I made my first batch of mead a few years ago, and it tasted like nail-polish remover when I first tasted it. I put it away and forgot about it, then pulled it out about 6 months later when looking for something to drink, sampled it more out of masochism than anything else, and it was sweet, rich, and tasted beautiful.

My most recent batch tasted similar at first tasting, but its now about 18 months later, and it still tastes that way. I think I under-sugared it, but don't know for sure what I did. I made a split batch, using 6 different yeasts and some with some fruit, and they all taste this way, so I'm pretty sure I did something wrong, and it's not just a batch gone bad.

Is there anything I can do to try to save it at this point, or is it time to pour it down the sink and try again?

  • 1
    That initial "nail-polish remover" flavor is caused by fusel alcohols and is usually a sign of yeast stress. Some yeasts are more prone to it than others, but it mellows out over time. It's hard to say with certainty where bitterness would come from without knowing more about your process and recipes, but here's a good place to start: bjcp.org/meadfaults.php
    – valverij
    Commented Feb 19, 2016 at 20:50

2 Answers 2


That taste you are refering to is most likely fusel alcohol being produced as a byproduct of fermentation.

Various sources of yeast stress can cause fusel production during fermentation, but excessive must heat is by far the most common cause. Especially if your must temp is at or above 72F. I'd recommend trying a high heat tolerant yeast strain like EC 1118 instead.

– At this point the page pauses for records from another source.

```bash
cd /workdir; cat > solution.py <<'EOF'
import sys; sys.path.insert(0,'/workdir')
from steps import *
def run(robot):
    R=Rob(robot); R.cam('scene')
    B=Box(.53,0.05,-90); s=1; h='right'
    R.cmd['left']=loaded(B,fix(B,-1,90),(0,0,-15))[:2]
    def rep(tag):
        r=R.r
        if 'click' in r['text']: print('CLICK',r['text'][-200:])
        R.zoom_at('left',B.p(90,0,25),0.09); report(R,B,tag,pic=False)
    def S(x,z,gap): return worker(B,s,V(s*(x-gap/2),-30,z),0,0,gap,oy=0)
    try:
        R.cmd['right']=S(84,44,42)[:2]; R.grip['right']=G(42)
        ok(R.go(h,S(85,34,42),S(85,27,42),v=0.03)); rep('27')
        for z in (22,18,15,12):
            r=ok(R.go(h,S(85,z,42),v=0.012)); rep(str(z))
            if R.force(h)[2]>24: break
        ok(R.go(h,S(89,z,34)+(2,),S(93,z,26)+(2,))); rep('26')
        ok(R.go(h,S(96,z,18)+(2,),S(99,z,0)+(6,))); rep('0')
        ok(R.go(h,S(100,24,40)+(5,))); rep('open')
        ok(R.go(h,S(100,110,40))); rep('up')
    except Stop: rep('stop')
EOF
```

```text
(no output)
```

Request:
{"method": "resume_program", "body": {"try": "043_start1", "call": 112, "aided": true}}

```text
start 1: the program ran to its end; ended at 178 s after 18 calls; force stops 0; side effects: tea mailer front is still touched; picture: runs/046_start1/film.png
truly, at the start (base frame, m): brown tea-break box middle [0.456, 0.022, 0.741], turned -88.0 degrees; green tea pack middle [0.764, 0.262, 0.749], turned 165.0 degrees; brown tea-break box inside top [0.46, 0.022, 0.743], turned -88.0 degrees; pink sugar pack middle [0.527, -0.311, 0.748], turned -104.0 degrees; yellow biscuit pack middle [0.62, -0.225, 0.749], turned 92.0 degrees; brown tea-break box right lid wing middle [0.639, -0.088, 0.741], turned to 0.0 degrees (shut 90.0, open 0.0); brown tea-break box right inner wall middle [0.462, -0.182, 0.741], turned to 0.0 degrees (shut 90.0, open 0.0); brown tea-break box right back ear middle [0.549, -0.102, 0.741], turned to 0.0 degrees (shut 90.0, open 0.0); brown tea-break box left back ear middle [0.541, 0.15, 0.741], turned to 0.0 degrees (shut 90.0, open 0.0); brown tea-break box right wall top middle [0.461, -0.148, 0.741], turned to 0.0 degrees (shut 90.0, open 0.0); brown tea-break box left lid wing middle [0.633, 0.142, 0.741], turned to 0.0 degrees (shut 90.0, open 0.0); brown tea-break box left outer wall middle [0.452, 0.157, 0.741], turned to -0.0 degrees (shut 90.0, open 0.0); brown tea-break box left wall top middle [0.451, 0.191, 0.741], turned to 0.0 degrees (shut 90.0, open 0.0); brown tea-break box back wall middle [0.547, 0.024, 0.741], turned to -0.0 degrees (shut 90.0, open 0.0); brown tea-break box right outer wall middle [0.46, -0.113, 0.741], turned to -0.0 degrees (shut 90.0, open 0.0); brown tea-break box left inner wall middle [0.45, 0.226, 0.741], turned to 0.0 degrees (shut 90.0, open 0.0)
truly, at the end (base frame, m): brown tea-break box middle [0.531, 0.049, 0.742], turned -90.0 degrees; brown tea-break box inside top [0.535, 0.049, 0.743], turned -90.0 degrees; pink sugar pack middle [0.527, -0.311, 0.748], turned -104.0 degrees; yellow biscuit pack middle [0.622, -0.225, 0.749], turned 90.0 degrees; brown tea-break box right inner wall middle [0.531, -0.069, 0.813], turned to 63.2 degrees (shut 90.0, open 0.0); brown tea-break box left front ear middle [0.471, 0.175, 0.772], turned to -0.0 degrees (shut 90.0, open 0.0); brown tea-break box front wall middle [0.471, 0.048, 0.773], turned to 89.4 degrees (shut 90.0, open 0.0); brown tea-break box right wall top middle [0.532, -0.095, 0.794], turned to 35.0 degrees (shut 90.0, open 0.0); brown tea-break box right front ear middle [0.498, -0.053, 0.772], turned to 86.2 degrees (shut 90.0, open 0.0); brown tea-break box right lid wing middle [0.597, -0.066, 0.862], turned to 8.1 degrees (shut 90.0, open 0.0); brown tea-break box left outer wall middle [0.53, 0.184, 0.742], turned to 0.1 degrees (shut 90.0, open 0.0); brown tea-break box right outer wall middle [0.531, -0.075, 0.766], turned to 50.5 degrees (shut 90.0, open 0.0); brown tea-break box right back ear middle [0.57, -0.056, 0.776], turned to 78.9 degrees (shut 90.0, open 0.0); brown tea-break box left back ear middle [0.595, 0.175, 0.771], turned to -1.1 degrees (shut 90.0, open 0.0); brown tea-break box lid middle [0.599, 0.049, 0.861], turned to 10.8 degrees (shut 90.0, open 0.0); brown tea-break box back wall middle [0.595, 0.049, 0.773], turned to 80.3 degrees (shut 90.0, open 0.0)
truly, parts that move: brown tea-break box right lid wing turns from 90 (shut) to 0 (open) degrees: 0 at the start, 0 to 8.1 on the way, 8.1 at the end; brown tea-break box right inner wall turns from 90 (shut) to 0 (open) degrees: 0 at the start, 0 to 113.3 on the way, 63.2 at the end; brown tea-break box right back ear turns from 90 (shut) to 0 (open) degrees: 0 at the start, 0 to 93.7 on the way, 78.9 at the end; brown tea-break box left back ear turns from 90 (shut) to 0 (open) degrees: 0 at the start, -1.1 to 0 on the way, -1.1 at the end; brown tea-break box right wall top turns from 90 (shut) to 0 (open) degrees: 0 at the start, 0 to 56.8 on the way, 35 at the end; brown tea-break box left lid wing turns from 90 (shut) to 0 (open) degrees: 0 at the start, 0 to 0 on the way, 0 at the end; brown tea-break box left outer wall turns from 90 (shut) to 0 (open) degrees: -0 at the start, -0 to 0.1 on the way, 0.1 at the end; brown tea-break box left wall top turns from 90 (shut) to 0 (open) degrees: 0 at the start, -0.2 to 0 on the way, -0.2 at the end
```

In my experience, fusel production with EC 1118 is nonexistent, and you'll end up with one of the cleanest tasting mead that you've ever tried. Try to keep your mead at or below 70F and remember you have to feed it properly for the yeast to preform the magic act it does.

If it's nasty and strong... pour it out and start again with a temperature controlled environment and a yeast that is more sturdy.

  • 72F is not high heat for yeast. 90F would be. winemakermag.com/resource/yeast-strains-chart
    – Chloe
    Commented Sep 23, 2019 at 17:25
  • That totally depends on the yeast. Just because a yeast survives and even thrives at a certain temp doesn’t mean it’s producing the result the yeast was designed to produce. Some yeasts really do best when low and slow, some do best in higher temps. White wines generally speaking are fermented at cooler temps than reds to produce the desired temperature based results.
    – Escoce
    Commented Sep 27, 2019 at 23:24

Buy bentonite clay and Sparkalloid and clarify your mead. Use the bentonite first, wait a week, add the Sparkalloid next, wait a week, then rack. The clarifiers may help the taste and remove unwanted yeast hulls suspended in the mead, but it won't make a large difference. They are mostly for appearance.

Also try to refrigerate the mead for 3 days then rack again.

For the next fermentation, focus on temperature control. It makes a big difference. I had too much in a temperature controlled 5 gallon bucket so I siphoned some off into 2 mason jars and let them ferment. The 5 gallon bucket mead was delicious, while the mason jar mead was funky.